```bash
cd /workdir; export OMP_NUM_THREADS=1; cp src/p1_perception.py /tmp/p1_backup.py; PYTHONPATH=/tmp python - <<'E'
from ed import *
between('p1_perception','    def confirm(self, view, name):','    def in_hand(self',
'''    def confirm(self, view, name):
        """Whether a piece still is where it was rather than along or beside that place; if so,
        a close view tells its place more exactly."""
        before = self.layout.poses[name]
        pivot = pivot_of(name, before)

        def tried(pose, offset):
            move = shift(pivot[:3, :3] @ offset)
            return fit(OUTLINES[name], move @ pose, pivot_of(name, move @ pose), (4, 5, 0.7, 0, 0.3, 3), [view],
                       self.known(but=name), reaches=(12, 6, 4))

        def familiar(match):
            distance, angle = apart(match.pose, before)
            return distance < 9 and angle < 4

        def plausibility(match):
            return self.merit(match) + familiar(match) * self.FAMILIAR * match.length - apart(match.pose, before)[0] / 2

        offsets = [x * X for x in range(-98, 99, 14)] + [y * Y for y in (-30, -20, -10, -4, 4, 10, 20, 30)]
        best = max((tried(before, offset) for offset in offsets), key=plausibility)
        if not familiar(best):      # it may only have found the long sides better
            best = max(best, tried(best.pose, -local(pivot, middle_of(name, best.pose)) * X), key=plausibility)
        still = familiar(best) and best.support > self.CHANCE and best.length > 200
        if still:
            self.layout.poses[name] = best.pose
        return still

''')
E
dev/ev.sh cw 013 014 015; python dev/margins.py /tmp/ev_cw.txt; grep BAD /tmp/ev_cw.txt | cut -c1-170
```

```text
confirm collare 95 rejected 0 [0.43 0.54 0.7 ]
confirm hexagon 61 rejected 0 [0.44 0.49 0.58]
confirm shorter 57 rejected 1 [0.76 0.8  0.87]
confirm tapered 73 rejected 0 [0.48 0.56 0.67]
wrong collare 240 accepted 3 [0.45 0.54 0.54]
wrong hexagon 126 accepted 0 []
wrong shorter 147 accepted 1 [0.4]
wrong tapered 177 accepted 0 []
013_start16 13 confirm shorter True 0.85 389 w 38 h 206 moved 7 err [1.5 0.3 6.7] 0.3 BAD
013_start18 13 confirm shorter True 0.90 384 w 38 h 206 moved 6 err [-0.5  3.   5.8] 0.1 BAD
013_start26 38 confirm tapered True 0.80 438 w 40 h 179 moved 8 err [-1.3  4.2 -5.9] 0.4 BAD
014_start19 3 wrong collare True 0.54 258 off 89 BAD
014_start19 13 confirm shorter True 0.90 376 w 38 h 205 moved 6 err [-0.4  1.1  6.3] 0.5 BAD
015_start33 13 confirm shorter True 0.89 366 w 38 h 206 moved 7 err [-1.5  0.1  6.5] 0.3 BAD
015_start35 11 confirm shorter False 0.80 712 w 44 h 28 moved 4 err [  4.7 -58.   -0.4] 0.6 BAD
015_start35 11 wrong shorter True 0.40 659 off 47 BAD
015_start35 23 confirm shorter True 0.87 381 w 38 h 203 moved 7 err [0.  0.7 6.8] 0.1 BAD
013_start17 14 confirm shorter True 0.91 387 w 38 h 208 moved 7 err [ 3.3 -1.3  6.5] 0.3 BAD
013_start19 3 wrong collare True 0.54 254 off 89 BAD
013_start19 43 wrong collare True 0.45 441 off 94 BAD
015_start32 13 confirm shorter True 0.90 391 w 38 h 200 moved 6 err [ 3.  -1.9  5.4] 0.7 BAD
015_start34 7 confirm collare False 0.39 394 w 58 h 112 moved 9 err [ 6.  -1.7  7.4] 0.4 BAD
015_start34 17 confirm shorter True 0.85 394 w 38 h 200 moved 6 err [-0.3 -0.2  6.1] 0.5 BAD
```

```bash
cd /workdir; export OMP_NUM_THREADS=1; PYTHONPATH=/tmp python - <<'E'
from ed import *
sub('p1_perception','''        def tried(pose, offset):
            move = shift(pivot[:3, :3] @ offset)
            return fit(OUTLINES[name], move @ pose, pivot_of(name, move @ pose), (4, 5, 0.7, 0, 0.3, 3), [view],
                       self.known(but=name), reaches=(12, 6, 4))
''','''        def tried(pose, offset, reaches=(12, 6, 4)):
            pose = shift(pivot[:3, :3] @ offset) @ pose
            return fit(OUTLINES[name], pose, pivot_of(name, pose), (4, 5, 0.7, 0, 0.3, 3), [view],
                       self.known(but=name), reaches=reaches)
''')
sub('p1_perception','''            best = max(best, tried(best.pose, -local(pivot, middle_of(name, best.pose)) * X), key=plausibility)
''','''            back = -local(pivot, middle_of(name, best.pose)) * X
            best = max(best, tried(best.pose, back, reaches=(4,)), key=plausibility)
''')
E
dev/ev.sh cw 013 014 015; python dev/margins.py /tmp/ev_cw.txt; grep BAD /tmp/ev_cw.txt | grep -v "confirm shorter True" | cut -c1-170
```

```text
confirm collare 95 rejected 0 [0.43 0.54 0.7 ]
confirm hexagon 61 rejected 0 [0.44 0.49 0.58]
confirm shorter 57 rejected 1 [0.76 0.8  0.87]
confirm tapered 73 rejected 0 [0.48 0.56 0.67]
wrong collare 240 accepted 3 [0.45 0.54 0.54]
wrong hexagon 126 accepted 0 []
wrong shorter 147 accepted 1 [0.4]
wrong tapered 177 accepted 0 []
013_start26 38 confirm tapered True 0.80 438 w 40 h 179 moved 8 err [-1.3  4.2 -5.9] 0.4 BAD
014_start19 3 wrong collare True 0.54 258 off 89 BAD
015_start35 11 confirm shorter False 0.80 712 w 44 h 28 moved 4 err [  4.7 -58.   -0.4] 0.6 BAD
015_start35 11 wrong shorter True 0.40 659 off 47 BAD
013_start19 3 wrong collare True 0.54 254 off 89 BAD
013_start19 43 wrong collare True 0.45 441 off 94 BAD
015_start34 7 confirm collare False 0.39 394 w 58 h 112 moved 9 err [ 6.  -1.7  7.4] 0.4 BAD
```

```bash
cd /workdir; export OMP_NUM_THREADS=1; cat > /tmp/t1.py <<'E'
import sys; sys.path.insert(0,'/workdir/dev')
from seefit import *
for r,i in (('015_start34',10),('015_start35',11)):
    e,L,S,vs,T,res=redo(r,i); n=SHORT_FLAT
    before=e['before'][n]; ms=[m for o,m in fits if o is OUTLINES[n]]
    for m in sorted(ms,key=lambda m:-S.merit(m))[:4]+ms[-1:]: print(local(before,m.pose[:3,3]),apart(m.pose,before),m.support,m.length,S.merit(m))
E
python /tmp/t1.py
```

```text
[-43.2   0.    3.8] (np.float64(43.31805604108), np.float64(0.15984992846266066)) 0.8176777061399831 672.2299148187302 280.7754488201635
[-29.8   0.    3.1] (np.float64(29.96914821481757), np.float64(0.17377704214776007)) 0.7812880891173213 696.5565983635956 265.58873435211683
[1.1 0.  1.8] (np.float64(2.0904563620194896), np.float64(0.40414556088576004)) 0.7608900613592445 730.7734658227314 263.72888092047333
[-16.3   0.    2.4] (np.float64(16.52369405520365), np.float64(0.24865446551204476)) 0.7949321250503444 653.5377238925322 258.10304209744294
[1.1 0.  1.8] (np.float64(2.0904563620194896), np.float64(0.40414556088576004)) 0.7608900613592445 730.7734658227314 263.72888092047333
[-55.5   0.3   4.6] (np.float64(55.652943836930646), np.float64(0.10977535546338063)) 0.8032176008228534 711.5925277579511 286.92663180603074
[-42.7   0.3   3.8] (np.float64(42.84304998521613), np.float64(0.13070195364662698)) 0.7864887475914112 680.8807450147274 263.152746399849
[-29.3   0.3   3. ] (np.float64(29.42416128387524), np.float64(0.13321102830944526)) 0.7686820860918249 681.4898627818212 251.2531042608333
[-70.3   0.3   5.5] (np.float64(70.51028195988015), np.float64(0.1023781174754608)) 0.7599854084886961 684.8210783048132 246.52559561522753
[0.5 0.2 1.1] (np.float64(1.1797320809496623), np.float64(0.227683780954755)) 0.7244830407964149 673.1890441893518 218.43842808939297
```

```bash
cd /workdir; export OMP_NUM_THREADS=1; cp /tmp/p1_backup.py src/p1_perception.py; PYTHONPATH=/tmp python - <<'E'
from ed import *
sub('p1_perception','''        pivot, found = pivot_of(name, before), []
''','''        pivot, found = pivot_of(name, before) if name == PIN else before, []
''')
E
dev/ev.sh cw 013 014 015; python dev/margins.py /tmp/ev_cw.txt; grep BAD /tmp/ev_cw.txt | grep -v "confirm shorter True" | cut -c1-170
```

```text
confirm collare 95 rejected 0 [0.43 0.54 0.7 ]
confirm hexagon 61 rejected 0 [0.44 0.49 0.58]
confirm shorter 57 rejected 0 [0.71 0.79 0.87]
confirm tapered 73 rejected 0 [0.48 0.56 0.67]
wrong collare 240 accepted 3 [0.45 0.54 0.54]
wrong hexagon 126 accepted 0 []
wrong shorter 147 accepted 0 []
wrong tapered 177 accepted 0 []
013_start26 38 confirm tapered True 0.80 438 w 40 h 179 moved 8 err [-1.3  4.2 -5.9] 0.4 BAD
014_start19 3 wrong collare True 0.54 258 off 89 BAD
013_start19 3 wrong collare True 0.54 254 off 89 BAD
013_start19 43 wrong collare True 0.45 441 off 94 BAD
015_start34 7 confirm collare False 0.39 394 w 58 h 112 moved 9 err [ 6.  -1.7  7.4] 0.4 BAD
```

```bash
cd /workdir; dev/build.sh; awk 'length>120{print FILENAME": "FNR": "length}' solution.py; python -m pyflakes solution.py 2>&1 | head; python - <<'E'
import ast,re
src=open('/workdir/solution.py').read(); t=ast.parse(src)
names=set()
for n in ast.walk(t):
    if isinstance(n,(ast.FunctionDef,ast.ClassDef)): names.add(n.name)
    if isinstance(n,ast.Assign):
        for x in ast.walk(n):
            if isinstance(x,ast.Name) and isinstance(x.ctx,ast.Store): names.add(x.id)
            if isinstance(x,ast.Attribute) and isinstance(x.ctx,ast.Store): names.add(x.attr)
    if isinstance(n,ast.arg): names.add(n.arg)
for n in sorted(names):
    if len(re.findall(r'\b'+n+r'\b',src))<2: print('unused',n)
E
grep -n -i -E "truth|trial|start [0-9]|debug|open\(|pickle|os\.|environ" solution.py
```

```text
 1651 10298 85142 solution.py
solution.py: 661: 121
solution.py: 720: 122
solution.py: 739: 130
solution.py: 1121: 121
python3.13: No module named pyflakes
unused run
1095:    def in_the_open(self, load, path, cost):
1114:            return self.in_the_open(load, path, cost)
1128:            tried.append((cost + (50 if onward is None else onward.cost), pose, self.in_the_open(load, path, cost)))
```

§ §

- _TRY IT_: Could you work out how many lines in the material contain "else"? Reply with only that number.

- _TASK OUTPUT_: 2